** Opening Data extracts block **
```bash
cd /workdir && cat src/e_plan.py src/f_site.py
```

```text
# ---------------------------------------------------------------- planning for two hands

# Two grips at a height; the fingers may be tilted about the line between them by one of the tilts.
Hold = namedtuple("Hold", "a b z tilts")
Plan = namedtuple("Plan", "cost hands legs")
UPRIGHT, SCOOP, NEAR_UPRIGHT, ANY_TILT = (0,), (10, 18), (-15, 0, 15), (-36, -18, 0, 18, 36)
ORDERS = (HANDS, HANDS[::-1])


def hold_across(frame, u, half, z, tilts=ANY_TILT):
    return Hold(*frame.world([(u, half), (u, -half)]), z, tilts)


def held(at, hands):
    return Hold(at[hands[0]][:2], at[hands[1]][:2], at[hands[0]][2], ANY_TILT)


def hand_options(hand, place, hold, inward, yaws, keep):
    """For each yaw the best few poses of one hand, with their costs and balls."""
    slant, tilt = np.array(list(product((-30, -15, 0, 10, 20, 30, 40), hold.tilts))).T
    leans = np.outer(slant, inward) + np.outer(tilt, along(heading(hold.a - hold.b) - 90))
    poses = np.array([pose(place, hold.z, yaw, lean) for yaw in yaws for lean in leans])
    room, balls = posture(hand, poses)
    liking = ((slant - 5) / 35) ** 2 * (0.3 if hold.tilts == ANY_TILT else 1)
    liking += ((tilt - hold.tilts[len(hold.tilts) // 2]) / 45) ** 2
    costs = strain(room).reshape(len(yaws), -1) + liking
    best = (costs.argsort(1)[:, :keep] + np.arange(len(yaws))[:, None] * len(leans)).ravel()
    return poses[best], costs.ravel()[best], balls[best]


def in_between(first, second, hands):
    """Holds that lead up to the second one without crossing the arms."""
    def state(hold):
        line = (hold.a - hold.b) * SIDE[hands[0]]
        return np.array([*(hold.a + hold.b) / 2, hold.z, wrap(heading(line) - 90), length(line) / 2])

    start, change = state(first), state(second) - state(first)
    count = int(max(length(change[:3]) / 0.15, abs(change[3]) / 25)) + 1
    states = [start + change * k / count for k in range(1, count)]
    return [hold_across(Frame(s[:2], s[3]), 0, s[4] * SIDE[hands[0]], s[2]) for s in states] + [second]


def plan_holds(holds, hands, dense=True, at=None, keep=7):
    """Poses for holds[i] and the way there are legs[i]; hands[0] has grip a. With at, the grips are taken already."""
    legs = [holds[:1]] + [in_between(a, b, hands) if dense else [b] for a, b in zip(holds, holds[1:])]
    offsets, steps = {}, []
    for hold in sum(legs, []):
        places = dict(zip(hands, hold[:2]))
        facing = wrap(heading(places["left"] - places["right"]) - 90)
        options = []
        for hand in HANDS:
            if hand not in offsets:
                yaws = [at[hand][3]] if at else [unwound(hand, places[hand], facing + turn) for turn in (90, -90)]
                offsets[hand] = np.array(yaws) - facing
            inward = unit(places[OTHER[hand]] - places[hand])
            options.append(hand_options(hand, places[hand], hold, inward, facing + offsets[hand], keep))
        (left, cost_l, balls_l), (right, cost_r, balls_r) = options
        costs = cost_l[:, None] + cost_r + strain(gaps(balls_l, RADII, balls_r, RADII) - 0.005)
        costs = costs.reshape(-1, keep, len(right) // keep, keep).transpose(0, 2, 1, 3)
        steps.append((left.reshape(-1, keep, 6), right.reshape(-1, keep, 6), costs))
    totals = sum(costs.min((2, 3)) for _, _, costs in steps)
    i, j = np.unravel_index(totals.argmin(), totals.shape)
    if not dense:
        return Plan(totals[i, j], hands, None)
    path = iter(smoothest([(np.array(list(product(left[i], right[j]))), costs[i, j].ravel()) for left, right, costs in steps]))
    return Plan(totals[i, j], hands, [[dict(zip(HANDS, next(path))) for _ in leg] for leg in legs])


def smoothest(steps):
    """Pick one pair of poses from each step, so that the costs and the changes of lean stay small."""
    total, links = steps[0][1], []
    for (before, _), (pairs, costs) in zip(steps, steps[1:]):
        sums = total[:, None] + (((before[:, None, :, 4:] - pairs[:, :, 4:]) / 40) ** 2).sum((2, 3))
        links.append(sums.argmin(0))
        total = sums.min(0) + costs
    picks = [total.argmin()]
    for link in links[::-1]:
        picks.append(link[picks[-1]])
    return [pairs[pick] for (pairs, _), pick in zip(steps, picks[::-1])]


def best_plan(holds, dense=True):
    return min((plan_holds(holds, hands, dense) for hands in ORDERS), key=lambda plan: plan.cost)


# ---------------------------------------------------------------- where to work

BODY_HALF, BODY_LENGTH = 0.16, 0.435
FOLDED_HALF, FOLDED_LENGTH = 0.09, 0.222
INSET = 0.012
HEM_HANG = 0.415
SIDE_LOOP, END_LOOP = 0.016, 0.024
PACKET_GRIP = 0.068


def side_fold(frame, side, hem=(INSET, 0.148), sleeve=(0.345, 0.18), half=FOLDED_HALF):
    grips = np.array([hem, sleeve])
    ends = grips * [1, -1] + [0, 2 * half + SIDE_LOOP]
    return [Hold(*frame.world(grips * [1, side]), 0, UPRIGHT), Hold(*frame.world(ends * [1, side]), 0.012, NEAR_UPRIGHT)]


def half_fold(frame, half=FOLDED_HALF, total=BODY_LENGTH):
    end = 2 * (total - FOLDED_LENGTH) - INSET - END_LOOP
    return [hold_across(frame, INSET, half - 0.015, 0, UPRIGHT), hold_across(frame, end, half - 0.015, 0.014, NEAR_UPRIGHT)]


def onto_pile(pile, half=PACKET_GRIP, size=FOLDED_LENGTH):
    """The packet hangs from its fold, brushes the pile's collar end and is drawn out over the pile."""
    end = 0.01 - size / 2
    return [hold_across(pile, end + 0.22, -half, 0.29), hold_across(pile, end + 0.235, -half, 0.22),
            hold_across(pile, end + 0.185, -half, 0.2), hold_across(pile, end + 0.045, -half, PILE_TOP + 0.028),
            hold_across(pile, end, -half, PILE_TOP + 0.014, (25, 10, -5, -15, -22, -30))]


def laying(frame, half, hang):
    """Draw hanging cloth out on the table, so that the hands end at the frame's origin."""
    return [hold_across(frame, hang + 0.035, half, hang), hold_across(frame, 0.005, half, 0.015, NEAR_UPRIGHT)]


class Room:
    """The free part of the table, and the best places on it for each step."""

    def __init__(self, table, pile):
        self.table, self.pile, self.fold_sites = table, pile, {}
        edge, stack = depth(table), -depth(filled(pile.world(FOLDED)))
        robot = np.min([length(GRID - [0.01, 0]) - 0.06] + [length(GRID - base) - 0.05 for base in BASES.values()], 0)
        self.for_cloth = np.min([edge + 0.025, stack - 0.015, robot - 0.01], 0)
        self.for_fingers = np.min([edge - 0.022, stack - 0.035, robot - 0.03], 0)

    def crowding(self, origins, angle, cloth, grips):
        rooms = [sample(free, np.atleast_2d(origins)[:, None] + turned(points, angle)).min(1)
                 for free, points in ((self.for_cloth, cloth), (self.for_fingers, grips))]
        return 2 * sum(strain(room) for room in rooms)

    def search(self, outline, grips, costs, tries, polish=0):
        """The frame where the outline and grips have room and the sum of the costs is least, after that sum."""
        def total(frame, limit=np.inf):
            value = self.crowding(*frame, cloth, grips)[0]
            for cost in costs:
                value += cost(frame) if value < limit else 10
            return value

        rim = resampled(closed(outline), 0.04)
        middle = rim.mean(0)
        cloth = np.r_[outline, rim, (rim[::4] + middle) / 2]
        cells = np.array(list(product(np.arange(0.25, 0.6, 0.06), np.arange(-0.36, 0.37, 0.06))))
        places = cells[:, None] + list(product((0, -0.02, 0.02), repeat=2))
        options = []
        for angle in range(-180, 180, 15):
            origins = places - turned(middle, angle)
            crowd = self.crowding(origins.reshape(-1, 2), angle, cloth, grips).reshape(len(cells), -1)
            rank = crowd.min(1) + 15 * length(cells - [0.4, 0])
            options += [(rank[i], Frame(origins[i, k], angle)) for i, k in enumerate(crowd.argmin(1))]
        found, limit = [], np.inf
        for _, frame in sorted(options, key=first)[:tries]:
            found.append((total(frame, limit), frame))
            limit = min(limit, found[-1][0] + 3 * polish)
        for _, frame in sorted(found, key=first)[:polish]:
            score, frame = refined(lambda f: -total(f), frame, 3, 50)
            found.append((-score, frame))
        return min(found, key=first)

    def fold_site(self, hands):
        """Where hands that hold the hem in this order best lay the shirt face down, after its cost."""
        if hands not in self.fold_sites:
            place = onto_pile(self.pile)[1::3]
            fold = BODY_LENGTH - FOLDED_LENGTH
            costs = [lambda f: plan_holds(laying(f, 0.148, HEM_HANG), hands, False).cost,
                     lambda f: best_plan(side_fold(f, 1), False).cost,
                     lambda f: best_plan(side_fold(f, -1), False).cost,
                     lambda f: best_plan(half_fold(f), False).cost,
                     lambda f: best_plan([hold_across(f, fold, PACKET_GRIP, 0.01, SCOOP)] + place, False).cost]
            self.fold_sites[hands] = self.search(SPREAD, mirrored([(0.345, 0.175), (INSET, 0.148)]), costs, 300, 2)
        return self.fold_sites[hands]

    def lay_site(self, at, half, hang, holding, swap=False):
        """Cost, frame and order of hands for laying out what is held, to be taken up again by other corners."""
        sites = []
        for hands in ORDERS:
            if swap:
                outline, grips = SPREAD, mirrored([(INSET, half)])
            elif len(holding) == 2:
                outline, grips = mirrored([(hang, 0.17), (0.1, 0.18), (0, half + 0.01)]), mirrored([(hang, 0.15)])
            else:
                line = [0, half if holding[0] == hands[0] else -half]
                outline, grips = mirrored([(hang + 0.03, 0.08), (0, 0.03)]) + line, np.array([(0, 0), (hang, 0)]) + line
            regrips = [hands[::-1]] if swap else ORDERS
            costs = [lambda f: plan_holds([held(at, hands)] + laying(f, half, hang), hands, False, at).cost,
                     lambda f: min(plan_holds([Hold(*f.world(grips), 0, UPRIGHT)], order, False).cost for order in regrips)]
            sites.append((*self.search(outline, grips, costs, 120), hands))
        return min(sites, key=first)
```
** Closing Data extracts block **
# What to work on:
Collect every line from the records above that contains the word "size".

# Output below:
def onto_pile(pile, half=PACKET_GRIP, size=FOLDED_LENGTH):
    end = 0.01 - size / 2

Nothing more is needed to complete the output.